Install a Function with a Private Endpoint with outbound traffic routed through a Firewall and inbound traffic coming through an API Management Instance.
In the /terraform folder are a selection of tf files. You will need to have terraform installed (I am running v0.12.24 on Powershell Core 7).
run terraform init
in a powershell prompt and then run the setup powershell script here, this script runs the terraform apply
and then deploys the sample app to the function.
The resource prefix and the location are defined as variables and you should provide new values (particularly for the prefix).
The resources can be cleaned up by running terraform destroy
- 2 resource groups
- 2 virtual networks (peered)
- 6 subnets
- A storage account with table and blob storage accessible via a private endpoint
- private DNS zones to allow resolution of the storage and function private endpoints
- A Function (and app service plan) running a C# application, public access is restricted via the private endpoint, only resources on the vnet (or peered vnet) can access the resource.
- A Firewall that all outbound network traffic is routing through
- An API Management Instance that is public facing and connected to the vnet (the APIM isn't configured to point at the function but can be).
- A VM connected to the hub network with a public IP (in case you need to check the function resources on the vnet)
Note: The storage account also has a private endpoint for blob storage.
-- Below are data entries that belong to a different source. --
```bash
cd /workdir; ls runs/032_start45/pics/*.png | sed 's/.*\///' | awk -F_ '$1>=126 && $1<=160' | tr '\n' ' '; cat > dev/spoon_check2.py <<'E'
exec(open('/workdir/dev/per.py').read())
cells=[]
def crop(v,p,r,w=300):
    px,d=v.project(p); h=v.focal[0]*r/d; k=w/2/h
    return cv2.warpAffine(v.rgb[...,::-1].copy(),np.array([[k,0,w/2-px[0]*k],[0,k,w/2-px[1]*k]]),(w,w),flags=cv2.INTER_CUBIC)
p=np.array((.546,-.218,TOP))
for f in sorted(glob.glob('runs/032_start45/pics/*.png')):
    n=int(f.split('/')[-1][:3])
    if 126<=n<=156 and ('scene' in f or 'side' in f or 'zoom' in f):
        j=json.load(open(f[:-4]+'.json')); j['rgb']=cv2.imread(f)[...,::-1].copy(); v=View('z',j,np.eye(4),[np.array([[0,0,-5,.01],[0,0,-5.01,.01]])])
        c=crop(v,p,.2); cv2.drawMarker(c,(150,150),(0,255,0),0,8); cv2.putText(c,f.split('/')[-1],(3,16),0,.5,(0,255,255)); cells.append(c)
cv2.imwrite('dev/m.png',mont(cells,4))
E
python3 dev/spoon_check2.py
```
This is because a storage account is required by the function app to store secrets and state. By using the private endpoint it can access this storage prviately.
- A request comes into the API Management instance (APIM) public ip address.
- APIM uses the private DNS zone to resolve the function name.
- The private DNS zone resolves to an internal address for the function.
- The Application gateway relays the call to the function over the vnet.
The application that gets deployed makes calls to http://httpbin.org/ip to retrieve the outbound ip of the server making the call.
By default a website with a vnet intergration will always go direct for outbound internet calls (using the app service shared outbound ips). By adding the WEBSITE_VNET_ROUTE_ALL=1
setting it will use the UDR applied to the subnet.
- The website has a private endpoint nic allocated to the function subnet.
- The function_se subnet contains a UDR that routes all traffic to the Azure Firewall.
- The firewall contains application rules that allow traffic to httpbin.org (for the running application), github, nuget and npm (for the application build).
The GetOutboundIp
function on the website shows the call to httpbin.org/ip is successful and should also return the IP address of the firewall showing the request has been routed.
- Website requests a MYSTORAGE.table.core.windows.net address. By default this would resolve to the public ip address (which is locked down)
- The function is configured to point it's DNS requests at the internal azure DNS Server 168-63-129-16. (https://docs.microsoft.com/en-us/azure/virtual-network/what-is-ip-address-168-63-129-16). This uses the new
WEBSITE_DNS_SERVER
app setting in the web app (https://docs.microsoft.com/en-us/azure/app-service/web-sites-integrate-with-vnet) - The Azure DNS is aware of our Private DNS Zone so forwards the request there.
- The private DNS zone is configured to resolve the privatelink address to an ip address on the vnet.
- The function can now communicate directly with the storage account over the private endpoint ip address.